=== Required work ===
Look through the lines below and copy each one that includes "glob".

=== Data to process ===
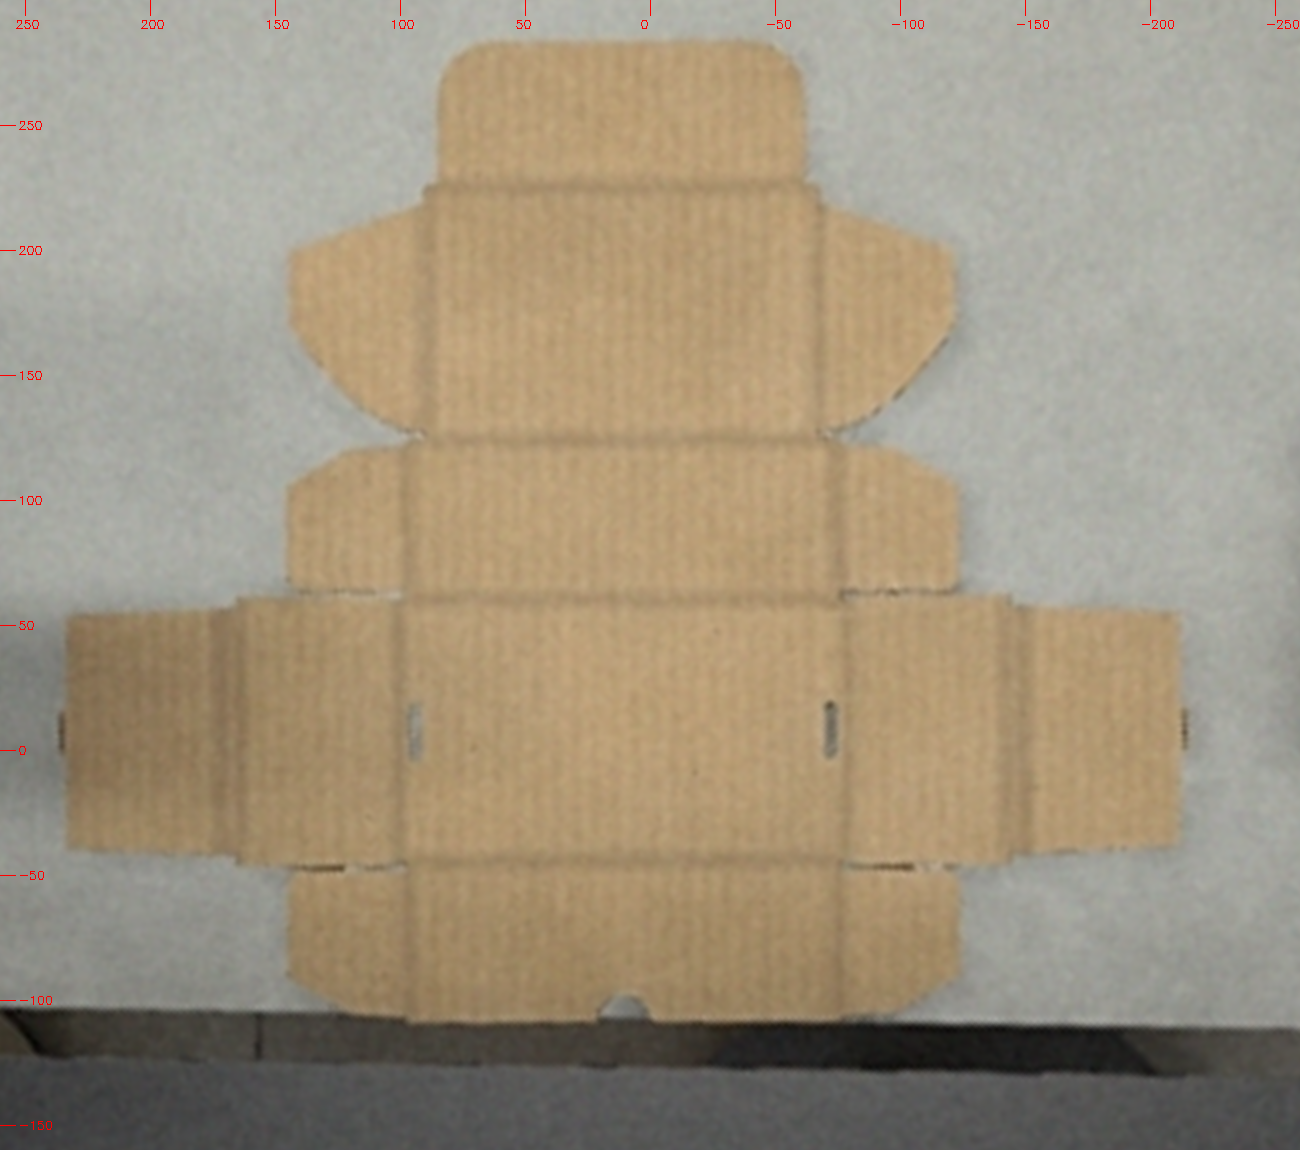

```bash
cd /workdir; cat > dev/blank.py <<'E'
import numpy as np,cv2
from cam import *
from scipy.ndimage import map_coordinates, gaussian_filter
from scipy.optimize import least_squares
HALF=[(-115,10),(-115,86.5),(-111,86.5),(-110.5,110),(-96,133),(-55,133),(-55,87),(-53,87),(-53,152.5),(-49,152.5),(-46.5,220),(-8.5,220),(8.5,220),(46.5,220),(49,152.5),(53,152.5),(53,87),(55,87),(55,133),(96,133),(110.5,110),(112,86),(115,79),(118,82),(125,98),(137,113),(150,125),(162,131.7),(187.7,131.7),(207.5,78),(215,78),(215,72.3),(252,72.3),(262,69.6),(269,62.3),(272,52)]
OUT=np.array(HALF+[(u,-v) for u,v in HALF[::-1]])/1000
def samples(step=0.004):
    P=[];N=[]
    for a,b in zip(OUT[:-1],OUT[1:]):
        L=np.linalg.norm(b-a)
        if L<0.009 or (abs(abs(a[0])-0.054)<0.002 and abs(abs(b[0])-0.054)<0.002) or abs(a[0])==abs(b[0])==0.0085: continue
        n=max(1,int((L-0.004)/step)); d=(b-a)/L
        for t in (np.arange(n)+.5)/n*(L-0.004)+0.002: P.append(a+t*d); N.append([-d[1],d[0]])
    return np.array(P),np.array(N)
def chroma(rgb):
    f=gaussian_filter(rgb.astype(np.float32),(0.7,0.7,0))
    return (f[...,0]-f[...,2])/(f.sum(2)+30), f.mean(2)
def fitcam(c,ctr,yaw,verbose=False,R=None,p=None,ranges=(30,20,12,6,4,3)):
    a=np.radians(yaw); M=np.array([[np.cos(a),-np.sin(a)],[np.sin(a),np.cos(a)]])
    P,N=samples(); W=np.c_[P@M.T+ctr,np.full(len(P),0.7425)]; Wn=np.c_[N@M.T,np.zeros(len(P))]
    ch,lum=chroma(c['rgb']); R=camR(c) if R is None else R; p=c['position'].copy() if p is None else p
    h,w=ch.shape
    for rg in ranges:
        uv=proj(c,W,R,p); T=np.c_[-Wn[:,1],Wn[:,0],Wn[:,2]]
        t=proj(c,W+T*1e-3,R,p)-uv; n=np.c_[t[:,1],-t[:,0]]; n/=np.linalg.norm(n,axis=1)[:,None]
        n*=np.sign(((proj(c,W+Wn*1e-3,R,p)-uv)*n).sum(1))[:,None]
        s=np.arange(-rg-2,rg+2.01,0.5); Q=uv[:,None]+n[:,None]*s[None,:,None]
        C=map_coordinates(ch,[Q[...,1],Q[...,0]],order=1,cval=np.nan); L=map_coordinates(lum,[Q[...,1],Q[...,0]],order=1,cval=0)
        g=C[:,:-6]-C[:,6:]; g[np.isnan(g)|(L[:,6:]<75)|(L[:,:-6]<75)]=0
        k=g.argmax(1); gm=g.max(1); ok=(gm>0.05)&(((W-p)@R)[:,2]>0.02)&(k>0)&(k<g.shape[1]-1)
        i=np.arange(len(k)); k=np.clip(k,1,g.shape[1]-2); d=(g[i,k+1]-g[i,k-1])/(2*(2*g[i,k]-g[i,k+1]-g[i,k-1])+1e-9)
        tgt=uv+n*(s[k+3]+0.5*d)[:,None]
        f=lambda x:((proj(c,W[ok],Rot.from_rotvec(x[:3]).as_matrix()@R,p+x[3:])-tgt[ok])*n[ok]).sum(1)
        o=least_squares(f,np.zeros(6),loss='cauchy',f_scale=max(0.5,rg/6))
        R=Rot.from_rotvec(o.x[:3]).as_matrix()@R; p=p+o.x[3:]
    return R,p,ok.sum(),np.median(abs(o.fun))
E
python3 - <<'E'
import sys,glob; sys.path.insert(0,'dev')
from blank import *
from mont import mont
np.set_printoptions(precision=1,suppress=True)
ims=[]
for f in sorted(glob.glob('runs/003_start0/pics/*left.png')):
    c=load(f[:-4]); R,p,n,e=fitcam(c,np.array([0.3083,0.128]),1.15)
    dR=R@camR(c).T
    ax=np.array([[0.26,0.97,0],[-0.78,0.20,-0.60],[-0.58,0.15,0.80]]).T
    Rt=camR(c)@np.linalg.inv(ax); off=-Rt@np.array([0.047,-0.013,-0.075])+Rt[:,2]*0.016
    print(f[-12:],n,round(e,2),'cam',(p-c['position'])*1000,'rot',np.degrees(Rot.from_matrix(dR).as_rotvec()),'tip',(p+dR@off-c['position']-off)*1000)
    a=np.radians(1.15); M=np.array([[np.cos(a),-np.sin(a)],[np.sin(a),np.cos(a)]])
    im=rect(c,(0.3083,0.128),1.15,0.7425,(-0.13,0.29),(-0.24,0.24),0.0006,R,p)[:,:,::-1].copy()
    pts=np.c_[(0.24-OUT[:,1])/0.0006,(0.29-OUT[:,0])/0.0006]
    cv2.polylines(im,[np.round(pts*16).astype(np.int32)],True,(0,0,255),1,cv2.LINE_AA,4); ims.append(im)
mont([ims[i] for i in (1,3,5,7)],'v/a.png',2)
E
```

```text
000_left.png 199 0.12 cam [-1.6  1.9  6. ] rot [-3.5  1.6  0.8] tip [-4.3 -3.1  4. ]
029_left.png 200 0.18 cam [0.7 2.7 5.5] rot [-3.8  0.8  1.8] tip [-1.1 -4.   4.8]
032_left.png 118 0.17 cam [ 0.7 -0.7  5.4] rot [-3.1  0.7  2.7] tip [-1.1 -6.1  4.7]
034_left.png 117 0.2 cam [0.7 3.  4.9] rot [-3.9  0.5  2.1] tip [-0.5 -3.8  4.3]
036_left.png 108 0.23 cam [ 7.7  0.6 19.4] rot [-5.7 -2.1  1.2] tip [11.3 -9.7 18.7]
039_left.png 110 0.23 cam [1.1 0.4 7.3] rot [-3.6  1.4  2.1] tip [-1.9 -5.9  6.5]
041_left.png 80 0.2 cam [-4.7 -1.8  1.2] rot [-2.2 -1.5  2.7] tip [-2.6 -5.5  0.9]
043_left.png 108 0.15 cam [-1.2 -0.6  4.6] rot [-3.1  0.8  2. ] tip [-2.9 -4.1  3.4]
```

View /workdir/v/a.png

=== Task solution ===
import sys,glob; sys.path.insert(0,'dev')
for f in sorted(glob.glob('runs/003_start0/pics/*left.png')):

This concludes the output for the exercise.